Young Writer's Competition winners

Congratulations to Zoe in Year 11 and Clara in Year 10 for their success in the Wimbledon BookFest Young Writer’s Competition. On the last Friday before half term, with the help of George the Poet, BookFest hosted their prize-giving ceremony, where Zoe was awarded the KS4 runner-up prize and Clara was the joint KS3 winner. BookFest’s Young Writer’s Competition is open to all schools across the Borough of Merton, and with more than 70 schools taking part this is a wonderful achievement for Zoe and Clara. We are very proud to share their winning poems below.
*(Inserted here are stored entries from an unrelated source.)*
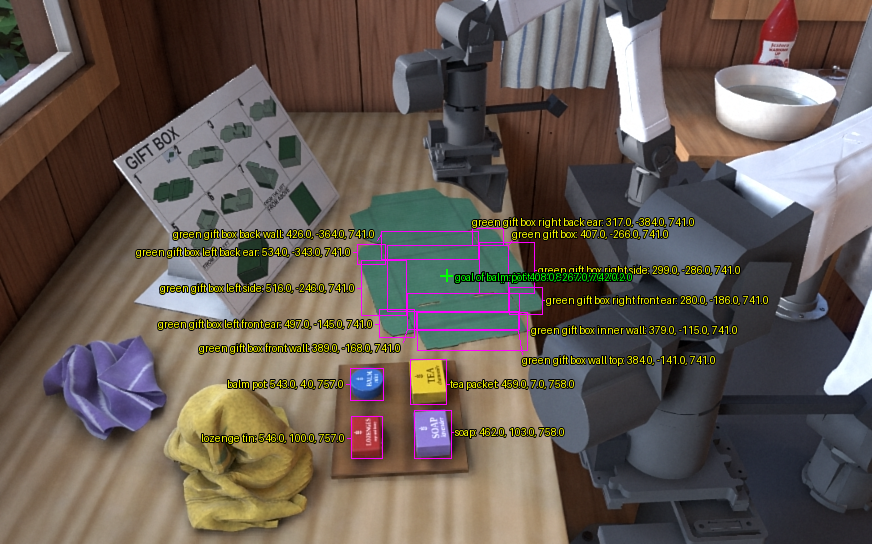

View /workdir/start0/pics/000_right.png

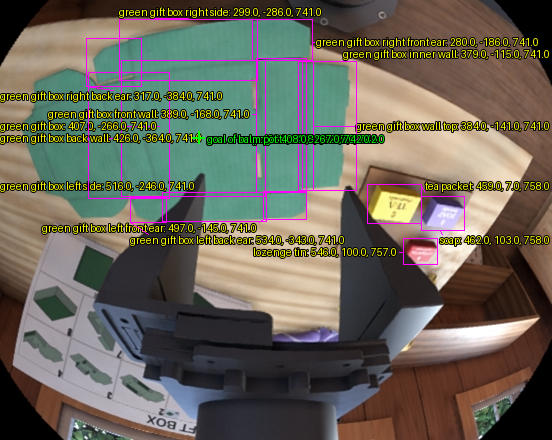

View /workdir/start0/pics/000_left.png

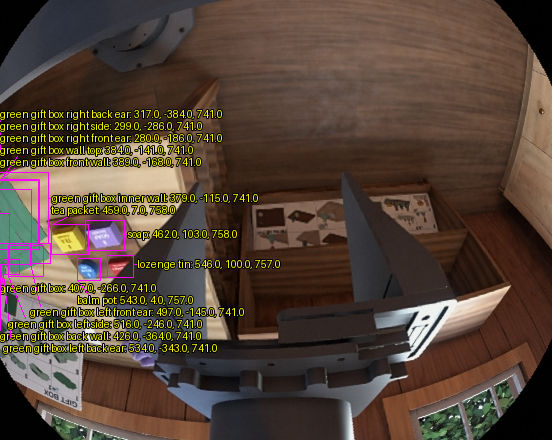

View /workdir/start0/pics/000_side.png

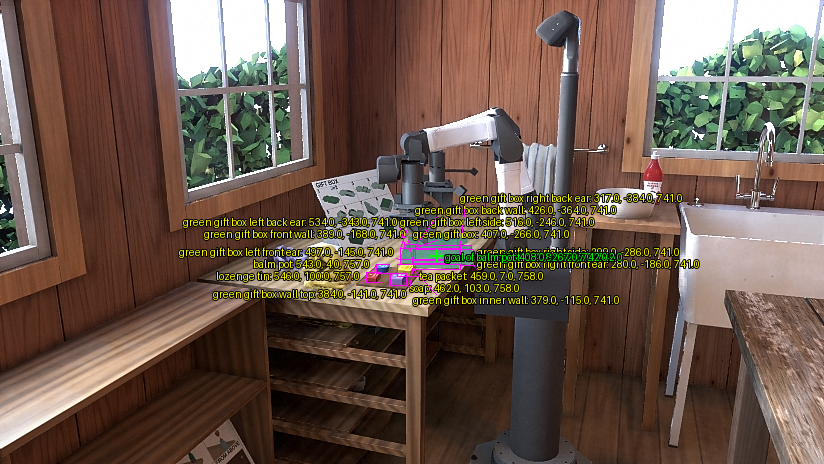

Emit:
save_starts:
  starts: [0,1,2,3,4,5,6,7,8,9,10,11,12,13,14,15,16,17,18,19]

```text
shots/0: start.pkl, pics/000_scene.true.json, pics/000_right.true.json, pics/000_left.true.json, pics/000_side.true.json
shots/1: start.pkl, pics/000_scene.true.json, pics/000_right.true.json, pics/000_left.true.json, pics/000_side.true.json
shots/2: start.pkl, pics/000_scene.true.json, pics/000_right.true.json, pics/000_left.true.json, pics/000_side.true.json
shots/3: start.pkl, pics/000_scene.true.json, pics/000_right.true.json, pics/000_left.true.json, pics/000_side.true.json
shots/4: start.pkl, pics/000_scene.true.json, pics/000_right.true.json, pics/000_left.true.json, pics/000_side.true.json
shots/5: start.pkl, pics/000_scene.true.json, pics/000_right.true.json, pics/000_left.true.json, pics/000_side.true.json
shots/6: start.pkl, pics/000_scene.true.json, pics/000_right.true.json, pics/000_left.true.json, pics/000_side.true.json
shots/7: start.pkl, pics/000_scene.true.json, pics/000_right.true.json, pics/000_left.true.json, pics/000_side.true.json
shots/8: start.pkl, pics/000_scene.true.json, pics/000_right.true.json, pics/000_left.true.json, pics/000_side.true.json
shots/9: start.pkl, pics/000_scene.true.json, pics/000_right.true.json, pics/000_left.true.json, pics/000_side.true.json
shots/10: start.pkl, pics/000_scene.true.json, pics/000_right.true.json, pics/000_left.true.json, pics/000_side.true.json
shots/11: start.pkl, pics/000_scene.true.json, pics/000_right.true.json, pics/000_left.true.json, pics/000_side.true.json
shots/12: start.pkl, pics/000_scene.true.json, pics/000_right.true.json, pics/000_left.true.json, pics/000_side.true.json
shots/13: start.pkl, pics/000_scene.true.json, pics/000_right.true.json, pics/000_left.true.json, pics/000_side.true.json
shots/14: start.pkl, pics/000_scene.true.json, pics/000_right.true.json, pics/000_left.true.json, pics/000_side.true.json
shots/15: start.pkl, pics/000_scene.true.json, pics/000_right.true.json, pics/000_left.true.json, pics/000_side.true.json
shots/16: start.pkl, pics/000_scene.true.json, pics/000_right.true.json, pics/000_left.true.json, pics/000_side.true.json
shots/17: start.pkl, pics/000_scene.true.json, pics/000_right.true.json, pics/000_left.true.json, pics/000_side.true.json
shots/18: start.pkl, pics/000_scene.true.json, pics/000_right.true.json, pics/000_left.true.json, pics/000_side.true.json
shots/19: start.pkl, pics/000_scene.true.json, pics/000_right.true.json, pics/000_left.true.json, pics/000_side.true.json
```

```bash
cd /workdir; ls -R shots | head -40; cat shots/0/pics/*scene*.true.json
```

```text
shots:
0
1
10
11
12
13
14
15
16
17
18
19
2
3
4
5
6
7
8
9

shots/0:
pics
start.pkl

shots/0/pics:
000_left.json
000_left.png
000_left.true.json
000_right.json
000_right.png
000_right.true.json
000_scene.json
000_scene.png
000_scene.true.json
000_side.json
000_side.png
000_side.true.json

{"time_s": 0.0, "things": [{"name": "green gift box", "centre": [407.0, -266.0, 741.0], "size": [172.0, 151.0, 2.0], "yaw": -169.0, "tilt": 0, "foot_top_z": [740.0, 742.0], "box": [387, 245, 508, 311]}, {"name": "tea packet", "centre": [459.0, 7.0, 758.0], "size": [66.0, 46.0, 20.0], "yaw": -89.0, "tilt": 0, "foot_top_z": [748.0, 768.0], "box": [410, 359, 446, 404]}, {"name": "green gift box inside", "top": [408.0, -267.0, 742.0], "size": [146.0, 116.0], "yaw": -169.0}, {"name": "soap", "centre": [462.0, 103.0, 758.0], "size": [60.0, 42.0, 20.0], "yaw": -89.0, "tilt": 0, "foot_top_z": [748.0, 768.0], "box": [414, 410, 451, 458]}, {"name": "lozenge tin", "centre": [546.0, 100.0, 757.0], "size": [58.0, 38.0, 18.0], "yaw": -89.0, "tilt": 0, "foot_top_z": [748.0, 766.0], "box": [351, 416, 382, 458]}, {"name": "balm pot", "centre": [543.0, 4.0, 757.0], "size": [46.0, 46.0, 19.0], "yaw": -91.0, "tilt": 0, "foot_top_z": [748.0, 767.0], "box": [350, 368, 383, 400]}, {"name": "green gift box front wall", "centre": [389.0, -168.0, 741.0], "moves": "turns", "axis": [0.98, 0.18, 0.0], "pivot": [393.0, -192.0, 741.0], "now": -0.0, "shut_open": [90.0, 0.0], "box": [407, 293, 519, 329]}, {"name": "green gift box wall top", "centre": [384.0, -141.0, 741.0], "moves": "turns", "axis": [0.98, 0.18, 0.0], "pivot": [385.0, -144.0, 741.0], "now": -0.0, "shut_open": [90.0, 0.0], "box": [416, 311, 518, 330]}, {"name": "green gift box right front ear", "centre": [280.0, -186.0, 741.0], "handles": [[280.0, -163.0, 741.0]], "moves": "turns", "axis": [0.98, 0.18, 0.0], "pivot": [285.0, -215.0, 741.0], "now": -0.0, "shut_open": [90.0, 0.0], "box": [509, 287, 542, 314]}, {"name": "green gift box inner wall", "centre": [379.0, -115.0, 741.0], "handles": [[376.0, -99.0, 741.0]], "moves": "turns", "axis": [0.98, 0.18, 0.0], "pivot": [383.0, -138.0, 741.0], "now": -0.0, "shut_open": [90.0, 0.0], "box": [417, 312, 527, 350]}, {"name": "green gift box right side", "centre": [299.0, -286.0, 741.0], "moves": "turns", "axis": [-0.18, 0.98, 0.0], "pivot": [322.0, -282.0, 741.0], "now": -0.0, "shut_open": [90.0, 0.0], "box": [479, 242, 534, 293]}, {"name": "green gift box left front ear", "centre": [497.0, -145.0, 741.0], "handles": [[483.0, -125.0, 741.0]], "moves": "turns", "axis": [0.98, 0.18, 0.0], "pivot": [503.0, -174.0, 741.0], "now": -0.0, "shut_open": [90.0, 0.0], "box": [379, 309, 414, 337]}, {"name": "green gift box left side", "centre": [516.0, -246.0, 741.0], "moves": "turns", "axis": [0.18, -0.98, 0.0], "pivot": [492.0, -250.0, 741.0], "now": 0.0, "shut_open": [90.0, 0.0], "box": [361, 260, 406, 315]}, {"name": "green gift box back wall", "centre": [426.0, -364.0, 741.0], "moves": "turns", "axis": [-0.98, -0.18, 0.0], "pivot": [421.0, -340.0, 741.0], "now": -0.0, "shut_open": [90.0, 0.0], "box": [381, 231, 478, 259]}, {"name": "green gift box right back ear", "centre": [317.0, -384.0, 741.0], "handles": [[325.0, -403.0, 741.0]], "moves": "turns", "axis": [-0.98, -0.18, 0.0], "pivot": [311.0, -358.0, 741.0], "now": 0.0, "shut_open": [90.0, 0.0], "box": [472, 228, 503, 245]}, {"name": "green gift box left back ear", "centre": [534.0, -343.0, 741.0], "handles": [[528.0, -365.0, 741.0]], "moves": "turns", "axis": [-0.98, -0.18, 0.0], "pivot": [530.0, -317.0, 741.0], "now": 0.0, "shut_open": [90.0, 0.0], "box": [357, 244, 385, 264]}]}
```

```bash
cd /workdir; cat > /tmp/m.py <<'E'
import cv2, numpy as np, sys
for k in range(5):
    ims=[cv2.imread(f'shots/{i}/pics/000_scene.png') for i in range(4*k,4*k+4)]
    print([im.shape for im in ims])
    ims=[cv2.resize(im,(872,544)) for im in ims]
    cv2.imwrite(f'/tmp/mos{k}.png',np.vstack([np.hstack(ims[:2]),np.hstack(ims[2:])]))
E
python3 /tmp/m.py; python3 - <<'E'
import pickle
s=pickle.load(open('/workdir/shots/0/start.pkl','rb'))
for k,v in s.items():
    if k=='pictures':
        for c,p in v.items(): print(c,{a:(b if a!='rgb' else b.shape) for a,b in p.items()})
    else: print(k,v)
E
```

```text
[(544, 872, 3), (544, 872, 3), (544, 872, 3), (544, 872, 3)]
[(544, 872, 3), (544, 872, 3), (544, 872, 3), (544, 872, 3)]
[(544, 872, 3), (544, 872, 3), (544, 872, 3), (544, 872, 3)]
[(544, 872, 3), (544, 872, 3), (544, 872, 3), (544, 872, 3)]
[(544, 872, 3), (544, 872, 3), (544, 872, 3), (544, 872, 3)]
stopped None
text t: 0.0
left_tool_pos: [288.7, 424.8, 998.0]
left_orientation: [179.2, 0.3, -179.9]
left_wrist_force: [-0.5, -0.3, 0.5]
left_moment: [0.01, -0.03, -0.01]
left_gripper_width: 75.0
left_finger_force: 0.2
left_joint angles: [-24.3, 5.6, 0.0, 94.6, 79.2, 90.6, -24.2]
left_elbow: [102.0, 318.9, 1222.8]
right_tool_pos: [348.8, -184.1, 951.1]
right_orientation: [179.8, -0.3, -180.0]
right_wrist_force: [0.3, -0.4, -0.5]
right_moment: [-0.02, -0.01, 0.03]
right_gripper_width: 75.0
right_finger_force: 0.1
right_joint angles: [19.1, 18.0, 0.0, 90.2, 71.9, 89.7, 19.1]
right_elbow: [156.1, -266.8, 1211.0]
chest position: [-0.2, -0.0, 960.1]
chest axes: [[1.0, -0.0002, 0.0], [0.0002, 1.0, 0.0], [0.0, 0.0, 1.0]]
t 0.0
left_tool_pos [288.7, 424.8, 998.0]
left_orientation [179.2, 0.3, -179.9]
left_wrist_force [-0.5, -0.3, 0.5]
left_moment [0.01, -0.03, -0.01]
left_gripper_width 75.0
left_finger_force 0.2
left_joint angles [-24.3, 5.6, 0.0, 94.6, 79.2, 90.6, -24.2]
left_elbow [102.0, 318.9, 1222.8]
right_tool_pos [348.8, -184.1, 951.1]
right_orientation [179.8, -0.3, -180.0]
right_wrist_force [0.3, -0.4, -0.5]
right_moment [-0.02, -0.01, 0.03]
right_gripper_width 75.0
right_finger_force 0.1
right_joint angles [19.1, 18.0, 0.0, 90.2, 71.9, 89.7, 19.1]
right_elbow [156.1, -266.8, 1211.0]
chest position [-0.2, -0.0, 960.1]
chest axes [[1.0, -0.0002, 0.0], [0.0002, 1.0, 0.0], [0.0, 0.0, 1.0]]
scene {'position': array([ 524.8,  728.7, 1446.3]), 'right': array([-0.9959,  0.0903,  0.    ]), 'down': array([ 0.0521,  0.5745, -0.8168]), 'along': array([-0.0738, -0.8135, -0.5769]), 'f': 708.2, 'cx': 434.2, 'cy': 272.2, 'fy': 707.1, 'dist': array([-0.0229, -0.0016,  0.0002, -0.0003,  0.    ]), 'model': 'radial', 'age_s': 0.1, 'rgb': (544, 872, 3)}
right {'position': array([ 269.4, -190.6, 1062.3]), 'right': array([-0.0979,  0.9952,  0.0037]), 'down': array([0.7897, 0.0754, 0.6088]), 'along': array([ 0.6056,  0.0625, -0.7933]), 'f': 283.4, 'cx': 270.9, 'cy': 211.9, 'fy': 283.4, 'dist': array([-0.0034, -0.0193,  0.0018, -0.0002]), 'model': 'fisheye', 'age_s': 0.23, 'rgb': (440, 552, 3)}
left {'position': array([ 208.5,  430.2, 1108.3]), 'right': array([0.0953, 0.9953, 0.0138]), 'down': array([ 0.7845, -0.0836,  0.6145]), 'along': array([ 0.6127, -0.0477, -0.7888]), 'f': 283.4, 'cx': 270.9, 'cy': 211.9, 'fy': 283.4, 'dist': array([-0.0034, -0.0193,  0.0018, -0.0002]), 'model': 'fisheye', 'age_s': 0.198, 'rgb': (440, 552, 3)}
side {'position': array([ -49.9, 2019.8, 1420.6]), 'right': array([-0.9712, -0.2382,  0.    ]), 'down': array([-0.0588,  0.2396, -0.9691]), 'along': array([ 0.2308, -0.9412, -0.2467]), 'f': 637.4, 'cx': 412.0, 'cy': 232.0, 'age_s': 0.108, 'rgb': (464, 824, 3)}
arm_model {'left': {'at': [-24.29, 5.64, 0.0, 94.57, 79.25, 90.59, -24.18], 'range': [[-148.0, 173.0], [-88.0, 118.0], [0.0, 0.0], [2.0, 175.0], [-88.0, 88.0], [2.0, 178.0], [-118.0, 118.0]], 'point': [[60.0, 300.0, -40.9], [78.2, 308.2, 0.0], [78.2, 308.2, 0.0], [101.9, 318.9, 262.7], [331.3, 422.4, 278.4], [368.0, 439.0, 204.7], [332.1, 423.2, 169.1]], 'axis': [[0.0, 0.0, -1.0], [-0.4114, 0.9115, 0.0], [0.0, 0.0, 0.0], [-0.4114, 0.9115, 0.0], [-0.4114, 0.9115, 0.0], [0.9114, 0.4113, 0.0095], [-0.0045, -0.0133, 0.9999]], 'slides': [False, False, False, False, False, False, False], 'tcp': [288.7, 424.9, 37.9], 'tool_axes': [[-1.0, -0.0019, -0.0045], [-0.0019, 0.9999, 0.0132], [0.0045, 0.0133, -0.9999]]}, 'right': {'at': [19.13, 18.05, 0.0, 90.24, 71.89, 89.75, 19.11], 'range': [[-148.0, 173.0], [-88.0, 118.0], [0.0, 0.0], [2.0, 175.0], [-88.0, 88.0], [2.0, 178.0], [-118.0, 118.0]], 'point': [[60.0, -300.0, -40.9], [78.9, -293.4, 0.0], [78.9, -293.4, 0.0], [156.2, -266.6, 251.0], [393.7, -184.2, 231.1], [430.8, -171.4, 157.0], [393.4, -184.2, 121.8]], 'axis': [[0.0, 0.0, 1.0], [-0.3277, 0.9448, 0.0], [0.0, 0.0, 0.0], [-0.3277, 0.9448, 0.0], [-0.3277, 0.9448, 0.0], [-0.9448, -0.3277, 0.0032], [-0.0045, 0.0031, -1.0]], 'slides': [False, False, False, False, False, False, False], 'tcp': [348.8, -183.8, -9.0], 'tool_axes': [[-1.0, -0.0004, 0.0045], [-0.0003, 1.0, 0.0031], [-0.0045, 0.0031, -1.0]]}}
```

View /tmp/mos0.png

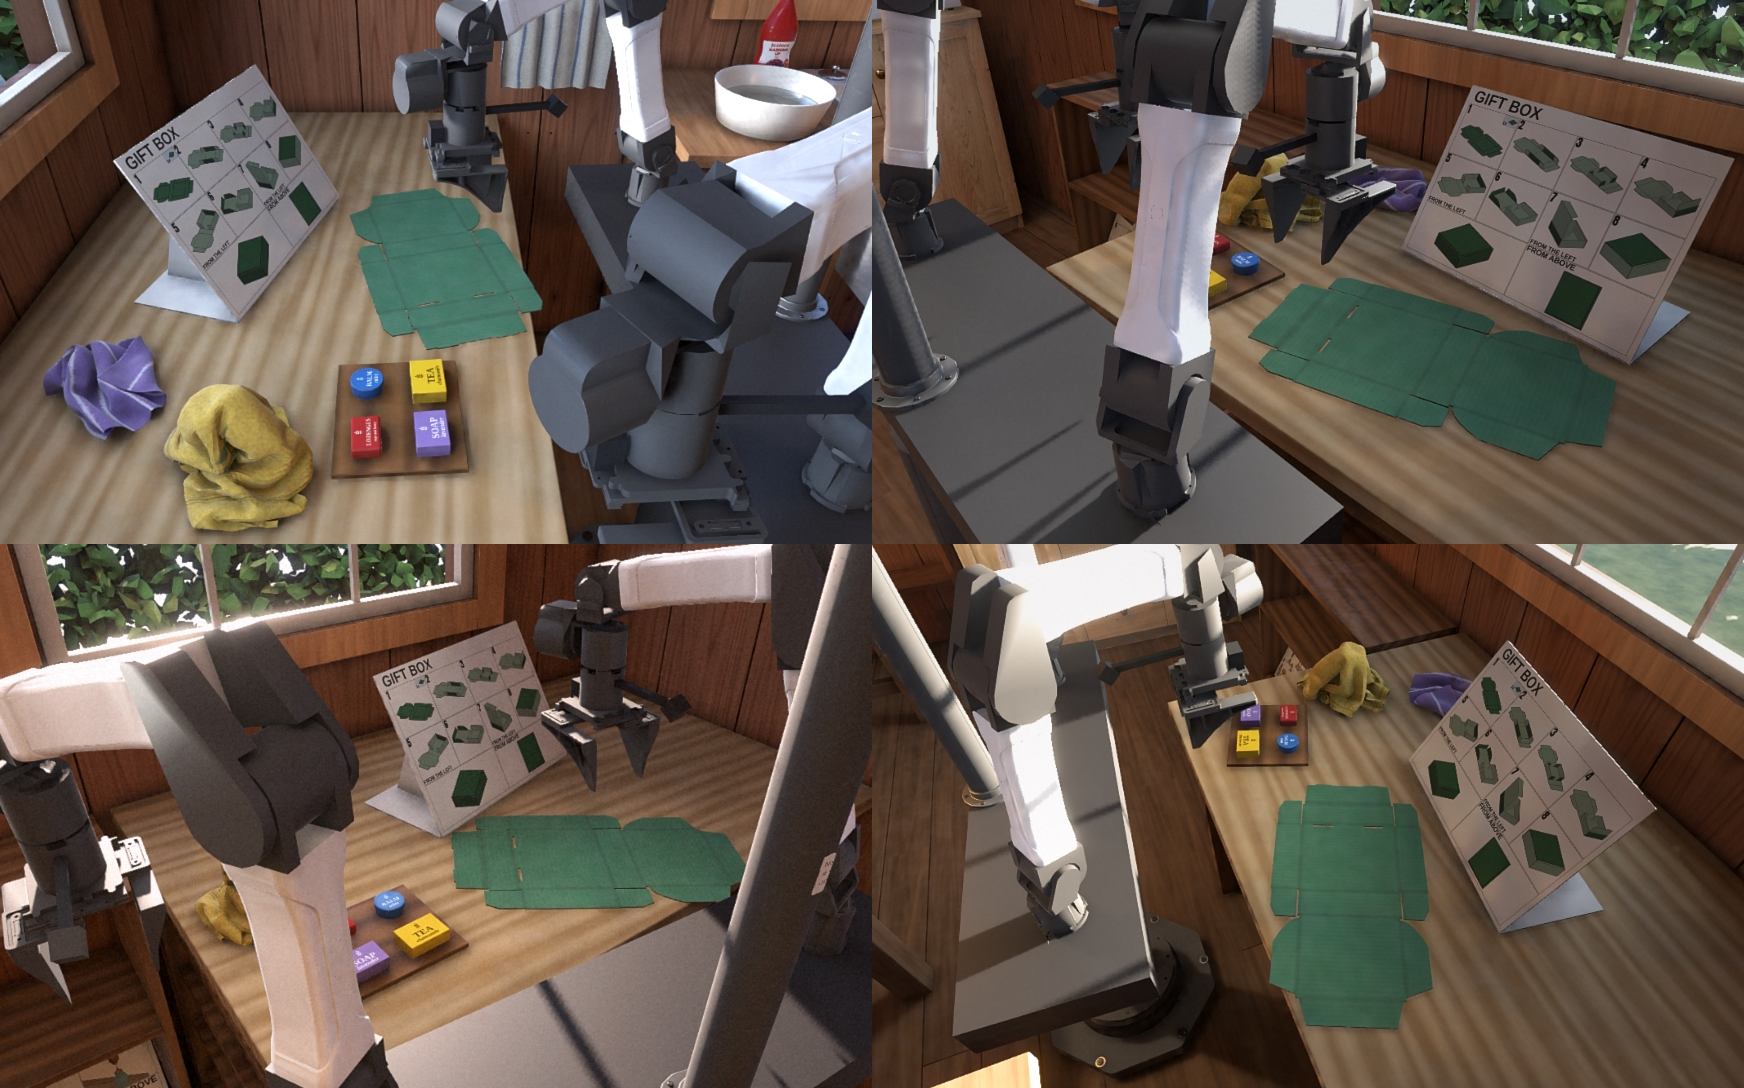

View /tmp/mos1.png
The Feeling of Home by Zoe

“The End.”

A breath of silence,

A moment of exhilaration, expectation-

The storm of the crowd,

Hands clapping in bursts of thunder,

Feet drumming like droplets of rain,

Wolf whistles flashes of lightning,

The darkness of the night, the theatre, lit up by the storm,

By those you love more dearly than life and those you will never meet-

 

The bows, brief, awkwardly enjoyed,

Twice for yourself, your cast,

Once for your tech, your crew,

And once for all of you,

Creators of something never to be experienced again-

 

Every show is different,

Each one a masterpiece of barely avoided disaster,

An artwork of not enough space,

not enough time,

A symphony of swear words backstage,

faltered lines onstage,

invented lines to fill the bars of silence,

But it is your masterpiece,

your artwork,

your symphony,

your chaos,

your triumph-

 

It bubbles in your chest,

All of you drunk on champagne you’ve never tasted,

Overflowing, babbling, every word useless and yet perfect,

To describe that moment,

that expression,

that line-

It is everywhere, this feeling of invulnerability,

As if the very sky is on fire and yet you are untouchable,

Like you are burning but unharmed,

Shot in a dozen places but not yet bleeding,

It is in the discarded costumes in every corner,

In the props left everywhere but where you expect to find them,

In the programme devoured, though it fails to capture this moment’s enormity,

In those you know who came to watch, who come to find you backstage,

In the photos of each other, of hated costumes, of difficult props-

 

A futile attempt to catch the uncatchable,

A feeling felt by so few, for such a short time,

Lost in your blankets and dreams,

Replaced by the slump of finality the next morning.

 

You can never catch that feeling in the same way again,

You can never perform that show the same way again,

You can never know your lines,

your cues,

your props,

your costume changes, the same way again,

You can never know this cast the same way again-

 

But you try.

 

It is in every new show you perform,

In every song you hum,

In every movement turned into dance,

In every in-cast joke,

In every show you ever see-

 

That insatiability.

That search for something felt but once,

The reason every scriptwriter scribbles,

every dancer learns their movements,

every crew member learns their cues,

every actor learns their lines-

 

To us?

 

To put on a show,

To find that feeling?

 

That feeling is what it means to be home.

 

A voice made of stardust by Clara

 

I have sat down to dinner with the moon

And kissed red hot flames,

I have sprinkled sugar on stars before eating them

And held hands with the ocean as we danced,

But this.

This is the first time I have ever understood what they mean when they talk about ‘home’.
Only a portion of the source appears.